7:35 P.M., Blackstone, Virginia. A round, shiny object with a golden glow sighted, moving south.

7:59 P.M., radio station at Blackstone. Shiny object sighted.

8:00 P.M., Blackstone. Jets from Langley Air Force Base tried to intercept object.

8:05 P.M., object disappeared.

Investigators first of all checked with officials at Lowry Air Force Base, which served as a plotting center for all Skyhook balloons, but there were none in the East that day. Next they checked the possibility that the UFO had been a weather balloon, but nearby weather stations replied that none of their balloons could have been responsible for the sightings. After calling other stations within a 150-mile radius of Gordonsville with negative results, investigators called the weather station at Pittsburgh, Pennsylvania. A radiosonde (a small balloon attached to an instrument for taking soundings in the upper atmosphere) had been released that afternoon, but had been lost about sixty miles southeast of the station when it apparently sprung a slow leak and leveled off at 60,000 feet. The weather man at Pittsburgh offered to plot its probable course as determined by the prevailing winds, and soon telephoned Dayton to report that the UFO was probably their balloon.

Southeast of Pittsburgh above 50,000 feet there was a strong current of air that fed into a stronger southerly stream flowing parallel to the Atlantic coast, just east of the Appalachian Mountains. The balloon would have floated along in this current like a log floating down a river, and should have arrived in the neighborhood of Gordonsville and Blackstone in the late afternoon or early evening. The UFO had been sighted near Gordonsville between 4:43 and 5:43 P.M., and near Blackstone between 7:35 and 8:00 P.M. The unknown was thus clearly identified as the lost radiosonde.

Skyhook and Pibal UFOs

The year 1952 was a big year for experimental balloons—and for UFO sightings. Weather balloons in clusters, 100-foot Skyhooks, radiosondes, pibals (pilot balloons sent up to show the direction and speed of the wind) were released on schedule all over the continent. Launchings were recorded and the balloons were tracked, as far as possible, so that for any given day or area ATIC could consult a map and try to correlate the position of a known balloon with that of a reported flying saucer. When a balloon was lost, any UFO sightings it caused were not always easy to account for until—and unless—the balloon could be found again.

These spheres of gas vary in size from a few inches in diameter to some two hundred feet. Often they look and behave very unlike the popular concept of a “normal” balloon, and under the right conditions they can fool even the most wary observer—particularly if he is more or less expecting to see something strange.

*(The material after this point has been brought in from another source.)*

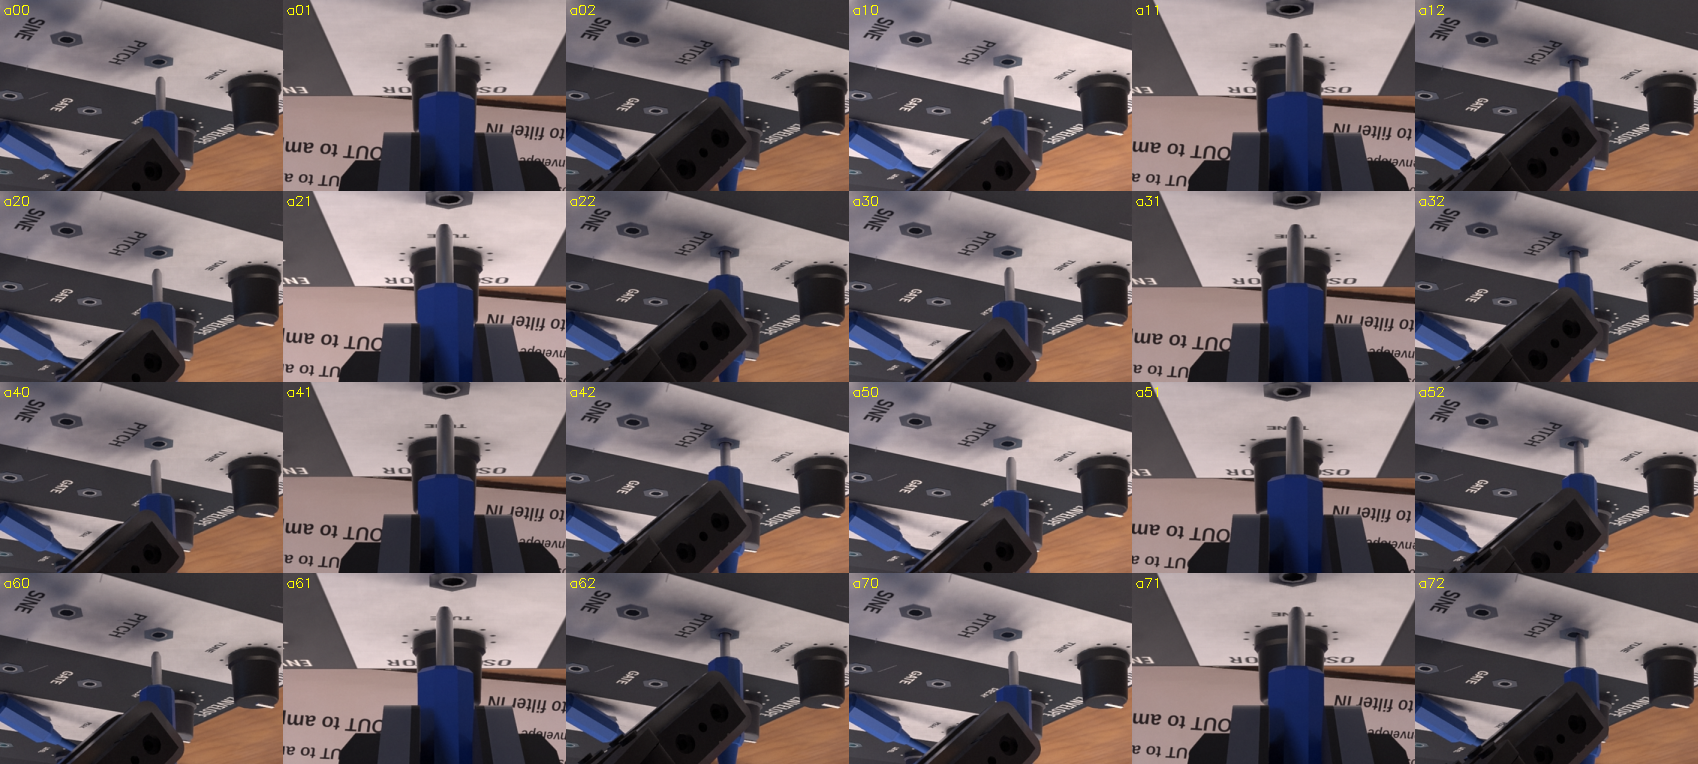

A man on the ground or even in a plane, watching the maneuvers of an object some 20,000 to 100,000 feet above him, finds it impossible to make an accurate estimate of its true height, diameter, distance, or speed. Strong windcurrents can change the orientation of the sphere, and the particular angle of vision of the observer can make the object look wholly unlike a balloon. It may assume the shape of a disk, a lens, a teardrop, a parachute, a sausage. Temperature inversions can produce a double image of a balloon so that it looks like a linked pair. Balloons released in pairs or clusters may seem to be traveling in formation under intelligent control. Sunlight, moonlight, or the lights of a city reflected from the surface may cause them to look white, gray, amber, red, silvery, or metallic. Since balloons often carry a heavy instrument load, they may give a radar return that indicates a solid object.